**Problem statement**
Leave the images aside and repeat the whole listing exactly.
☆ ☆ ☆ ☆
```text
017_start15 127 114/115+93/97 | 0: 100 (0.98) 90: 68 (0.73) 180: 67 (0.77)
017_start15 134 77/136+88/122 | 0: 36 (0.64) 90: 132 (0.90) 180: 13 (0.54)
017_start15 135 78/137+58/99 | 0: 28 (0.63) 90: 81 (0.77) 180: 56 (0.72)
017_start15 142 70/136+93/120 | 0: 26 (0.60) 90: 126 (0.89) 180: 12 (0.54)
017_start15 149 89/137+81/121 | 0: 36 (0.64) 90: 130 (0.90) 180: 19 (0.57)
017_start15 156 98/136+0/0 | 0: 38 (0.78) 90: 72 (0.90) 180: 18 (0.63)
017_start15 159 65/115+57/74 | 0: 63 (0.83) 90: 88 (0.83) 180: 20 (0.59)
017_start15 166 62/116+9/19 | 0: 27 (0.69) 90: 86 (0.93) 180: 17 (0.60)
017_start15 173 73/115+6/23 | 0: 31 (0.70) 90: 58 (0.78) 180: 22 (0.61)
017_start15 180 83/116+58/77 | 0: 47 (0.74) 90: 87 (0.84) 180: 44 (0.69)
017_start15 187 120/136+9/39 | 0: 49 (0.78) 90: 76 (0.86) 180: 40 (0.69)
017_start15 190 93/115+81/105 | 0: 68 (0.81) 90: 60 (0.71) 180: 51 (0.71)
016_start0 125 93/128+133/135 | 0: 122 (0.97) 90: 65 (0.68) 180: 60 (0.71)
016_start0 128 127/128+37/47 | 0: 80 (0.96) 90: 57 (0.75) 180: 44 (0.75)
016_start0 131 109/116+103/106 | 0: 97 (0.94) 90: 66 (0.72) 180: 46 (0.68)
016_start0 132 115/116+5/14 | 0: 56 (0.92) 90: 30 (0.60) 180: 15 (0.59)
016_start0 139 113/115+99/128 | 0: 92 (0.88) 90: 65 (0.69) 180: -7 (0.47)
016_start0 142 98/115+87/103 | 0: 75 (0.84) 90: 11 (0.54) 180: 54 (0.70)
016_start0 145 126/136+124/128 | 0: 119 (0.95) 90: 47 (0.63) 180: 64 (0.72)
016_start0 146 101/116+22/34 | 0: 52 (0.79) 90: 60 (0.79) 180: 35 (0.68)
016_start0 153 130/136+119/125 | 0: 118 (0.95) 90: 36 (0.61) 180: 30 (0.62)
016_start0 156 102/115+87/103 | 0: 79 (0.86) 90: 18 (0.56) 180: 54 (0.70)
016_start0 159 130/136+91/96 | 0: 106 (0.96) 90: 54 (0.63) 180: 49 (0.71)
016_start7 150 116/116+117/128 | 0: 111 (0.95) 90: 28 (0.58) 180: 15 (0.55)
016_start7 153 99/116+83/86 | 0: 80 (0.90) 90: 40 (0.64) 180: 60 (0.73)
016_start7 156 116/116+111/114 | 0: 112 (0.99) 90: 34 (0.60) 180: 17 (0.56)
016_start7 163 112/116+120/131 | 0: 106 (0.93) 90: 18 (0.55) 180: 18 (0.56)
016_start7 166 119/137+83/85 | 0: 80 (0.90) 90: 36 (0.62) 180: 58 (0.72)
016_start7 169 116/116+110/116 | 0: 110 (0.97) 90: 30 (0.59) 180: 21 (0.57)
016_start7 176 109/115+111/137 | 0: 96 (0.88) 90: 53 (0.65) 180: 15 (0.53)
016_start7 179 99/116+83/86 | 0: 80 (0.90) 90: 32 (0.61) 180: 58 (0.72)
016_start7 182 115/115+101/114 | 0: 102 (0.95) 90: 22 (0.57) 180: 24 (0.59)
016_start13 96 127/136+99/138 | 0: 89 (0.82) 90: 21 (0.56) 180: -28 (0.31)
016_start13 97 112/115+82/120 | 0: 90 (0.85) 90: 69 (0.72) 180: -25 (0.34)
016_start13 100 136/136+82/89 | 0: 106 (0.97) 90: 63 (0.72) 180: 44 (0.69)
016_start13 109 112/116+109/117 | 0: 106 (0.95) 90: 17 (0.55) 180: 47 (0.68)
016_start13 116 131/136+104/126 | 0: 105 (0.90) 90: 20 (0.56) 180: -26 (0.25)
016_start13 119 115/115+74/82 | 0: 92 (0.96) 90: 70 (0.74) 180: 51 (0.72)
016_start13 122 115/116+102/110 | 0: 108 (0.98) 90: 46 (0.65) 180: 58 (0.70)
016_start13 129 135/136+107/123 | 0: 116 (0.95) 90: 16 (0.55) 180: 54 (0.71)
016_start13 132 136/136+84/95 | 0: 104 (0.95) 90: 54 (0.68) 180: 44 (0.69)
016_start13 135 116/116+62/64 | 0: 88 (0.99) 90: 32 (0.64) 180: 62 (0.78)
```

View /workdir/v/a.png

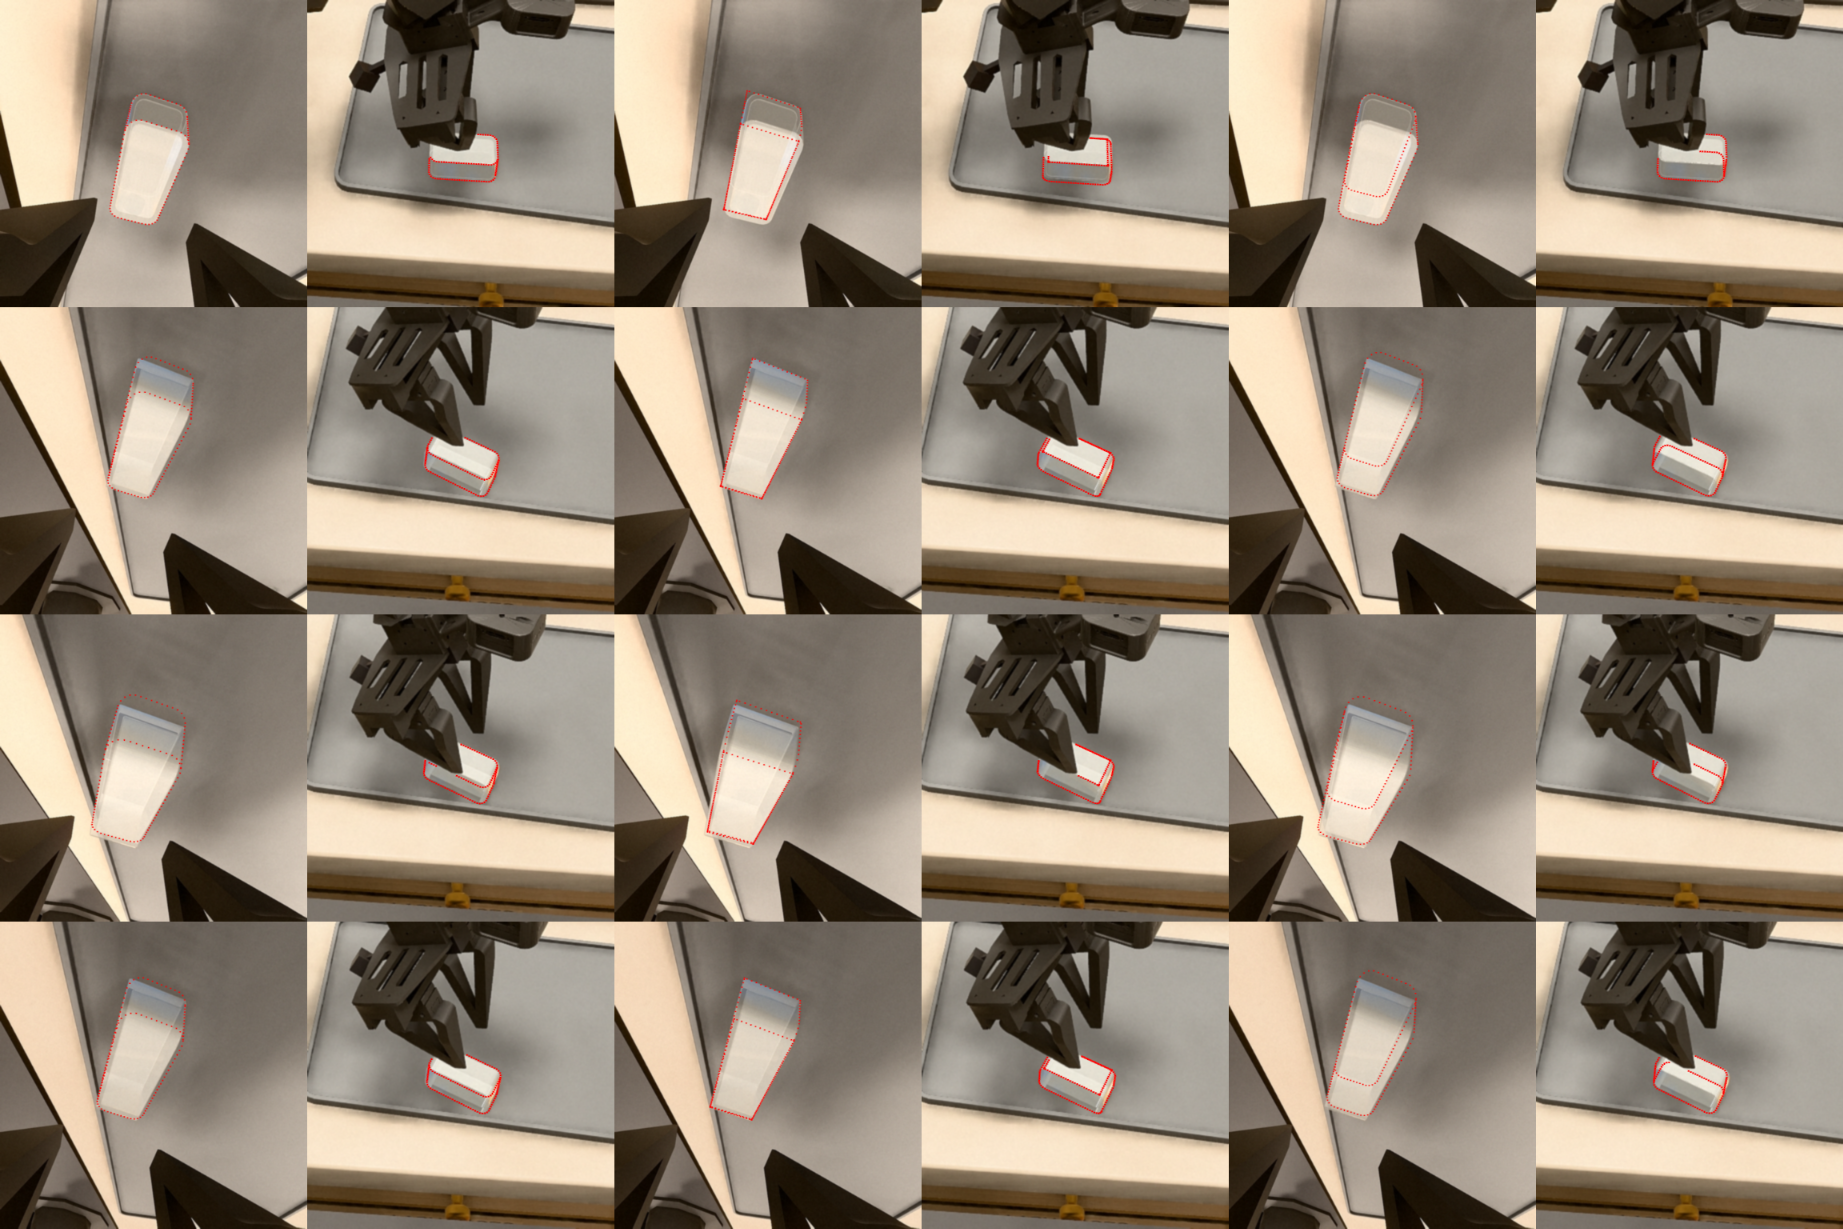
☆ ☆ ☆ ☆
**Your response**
```text
017_start15 127 114/115+93/97 | 0: 100 (0.98) 90: 68 (0.73) 180: 67 (0.77)
017_start15 134 77/136+88/122 | 0: 36 (0.64) 90: 132 (0.90) 180: 13 (0.54)
017_start15 135 78/137+58/99 | 0: 28 (0.63) 90: 81 (0.77) 180: 56 (0.72)
017_start15 142 70/136+93/120 | 0: 26 (0.60) 90: 126 (0.89) 180: 12 (0.54)
017_start15 149 89/137+81/121 | 0: 36 (0.64) 90: 130 (0.90) 180: 19 (0.57)
017_start15 156 98/136+0/0 | 0: 38 (0.78) 90: 72 (0.90) 180: 18 (0.63)
017_start15 159 65/115+57/74 | 0: 63 (0.83) 90: 88 (0.83) 180: 20 (0.59)
017_start15 166 62/116+9/19 | 0: 27 (0.69) 90: 86 (0.93) 180: 17 (0.60)
017_start15 173 73/115+6/23 | 0: 31 (0.70) 90: 58 (0.78) 180: 22 (0.61)
017_start15 180 83/116+58/77 | 0: 47 (0.74) 90: 87 (0.84) 180: 44 (0.69)
017_start15 187 120/136+9/39 | 0: 49 (0.78) 90: 76 (0.86) 180: 40 (0.69)
017_start15 190 93/115+81/105 | 0: 68 (0.81) 90: 60 (0.71) 180: 51 (0.71)
016_start0 125 93/128+133/135 | 0: 122 (0.97) 90: 65 (0.68) 180: 60 (0.71)
016_start0 128 127/128+37/47 | 0: 80 (0.96) 90: 57 (0.75) 180: 44 (0.75)
016_start0 131 109/116+103/106 | 0: 97 (0.94) 90: 66 (0.72) 180: 46 (0.68)
016_start0 132 115/116+5/14 | 0: 56 (0.92) 90: 30 (0.60) 180: 15 (0.59)
016_start0 139 113/115+99/128 | 0: 92 (0.88) 90: 65 (0.69) 180: -7 (0.47)
016_start0 142 98/115+87/103 | 0: 75 (0.84) 90: 11 (0.54) 180: 54 (0.70)
016_start0 145 126/136+124/128 | 0: 119 (0.95) 90: 47 (0.63) 180: 64 (0.72)
016_start0 146 101/116+22/34 | 0: 52 (0.79) 90: 60 (0.79) 180: 35 (0.68)
016_start0 153 130/136+119/125 | 0: 118 (0.95) 90: 36 (0.61) 180: 30 (0.62)
016_start0 156 102/115+87/103 | 0: 79 (0.86) 90: 18 (0.56) 180: 54 (0.70)
016_start0 159 130/136+91/96 | 0: 106 (0.96) 90: 54 (0.63) 180: 49 (0.71)
016_start7 150 116/116+117/128 | 0: 111 (0.95) 90: 28 (0.58) 180: 15 (0.55)
016_start7 153 99/116+83/86 | 0: 80 (0.90) 90: 40 (0.64) 180: 60 (0.73)
016_start7 156 116/116+111/114 | 0: 112 (0.99) 90: 34 (0.60) 180: 17 (0.56)
016_start7 163 112/116+120/131 | 0: 106 (0.93) 90: 18 (0.55) 180: 18 (0.56)
016_start7 166 119/137+83/85 | 0: 80 (0.90) 90: 36 (0.62) 180: 58 (0.72)
016_start7 169 116/116+110/116 | 0: 110 (0.97) 90: 30 (0.59) 180: 21 (0.57)
016_start7 176 109/115+111/137 | 0: 96 (0.88) 90: 53 (0.65) 180: 15 (0.53)
016_start7 179 99/116+83/86 | 0: 80 (0.90) 90: 32 (0.61) 180: 58 (0.72)
016_start7 182 115/115+101/114 | 0: 102 (0.95) 90: 22 (0.57) 180: 24 (0.59)
016_start13 96 127/136+99/138 | 0: 89 (0.82) 90: 21 (0.56) 180: -28 (0.31)
016_start13 97 112/115+82/120 | 0: 90 (0.85) 90: 69 (0.72) 180: -25 (0.34)
016_start13 100 136/136+82/89 | 0: 106 (0.97) 90: 63 (0.72) 180: 44 (0.69)
016_start13 109 112/116+109/117 | 0: 106 (0.95) 90: 17 (0.55) 180: 47 (0.68)
016_start13 116 131/136+104/126 | 0: 105 (0.90) 90: 20 (0.56) 180: -26 (0.25)
016_start13 119 115/115+74/82 | 0: 92 (0.96) 90: 70 (0.74) 180: 51 (0.72)
016_start13 122 115/116+102/110 | 0: 108 (0.98) 90: 46 (0.65) 180: 58 (0.70)
016_start13 129 135/136+107/123 | 0: 116 (0.95) 90: 16 (0.55) 180: 54 (0.71)
016_start13 132 136/136+84/95 | 0: 104 (0.95) 90: 54 (0.68) 180: 44 (0.69)
016_start13 135 116/116+62/64 | 0: 88 (0.99) 90: 32 (0.64) 180: 62 (0.78)
```

View /workdir/v/a.png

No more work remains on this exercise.